March 3, 2018 | Selma, Alabama
Resurrecting Their Stories: A Community-based Oral History Project
The third in a three-part symposium series. Prior workshops were held at Tuskegee University and the Birmingham Civil Rights Institute. 

January 26, 2018 | Northeastern University School of Law
Digital Red Records
A workshop, hosted by CRRJ, on digital collections covering historical racial violence in the United States. 

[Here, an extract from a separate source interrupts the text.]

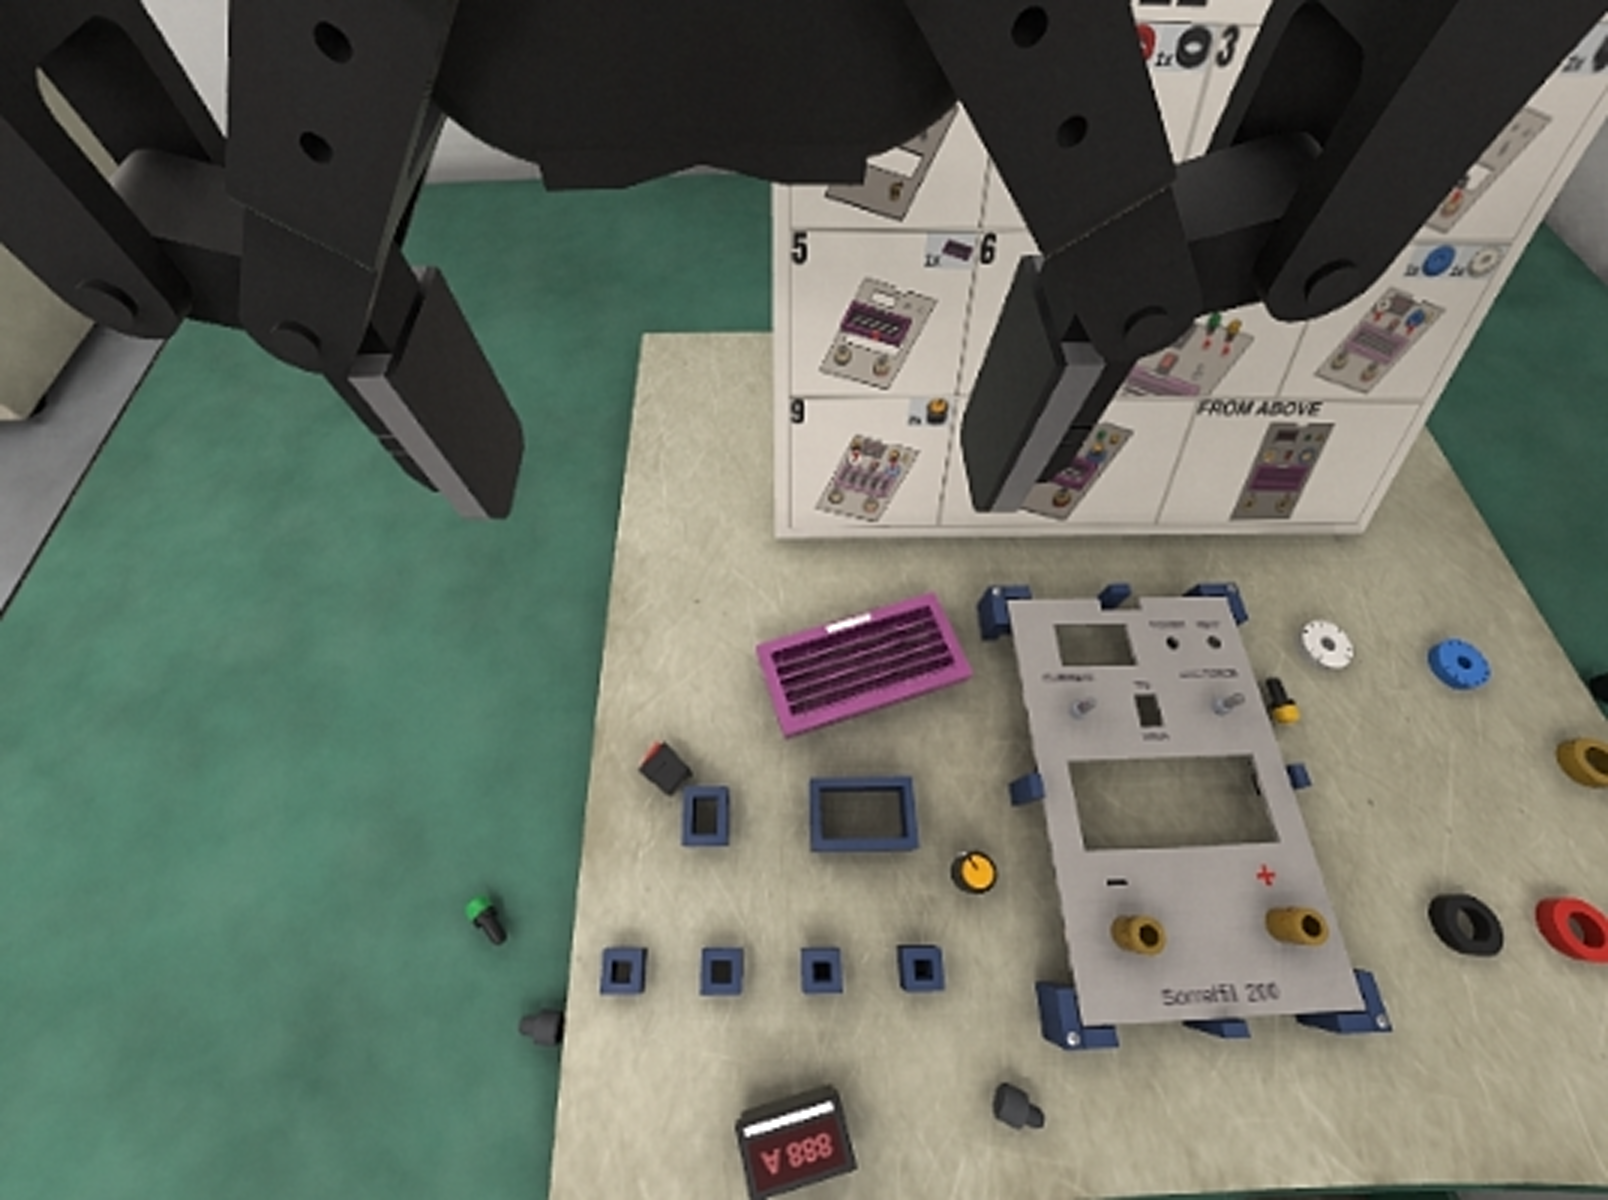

October 20-21, 2017 | Birmingham Civil Rights Institute
Resurrecting Their Stories: A Community-based Oral History Project
Proudly presented by NUSL's Civil Rights and Restorative Justice Project (CRRJ), The Elmore Bolling Foundation and Alabama NAACP.

June 9-11, 2017
Resurrecting Their Stories: A Community-based Oral History Project
Proudly presented by NUSL's Civil Rights and Restorative Justice Project (CRRJ), Tuskegee Institute National Historic Site, Tuskegee University Archives, The Elmore Bolling Foundation and Alabama NAACP.

June 17, 2017
Reparative Justice and Social Healing: Research and Reflection on Historic Violence
Proudly presented as part of the National Association of Community and Restorative Justice’s Sixth National Conference, this three-hour session will bring together artists, activists and researchers to think creatively about the national movement to come to terms with, and transcend, historic racial violence.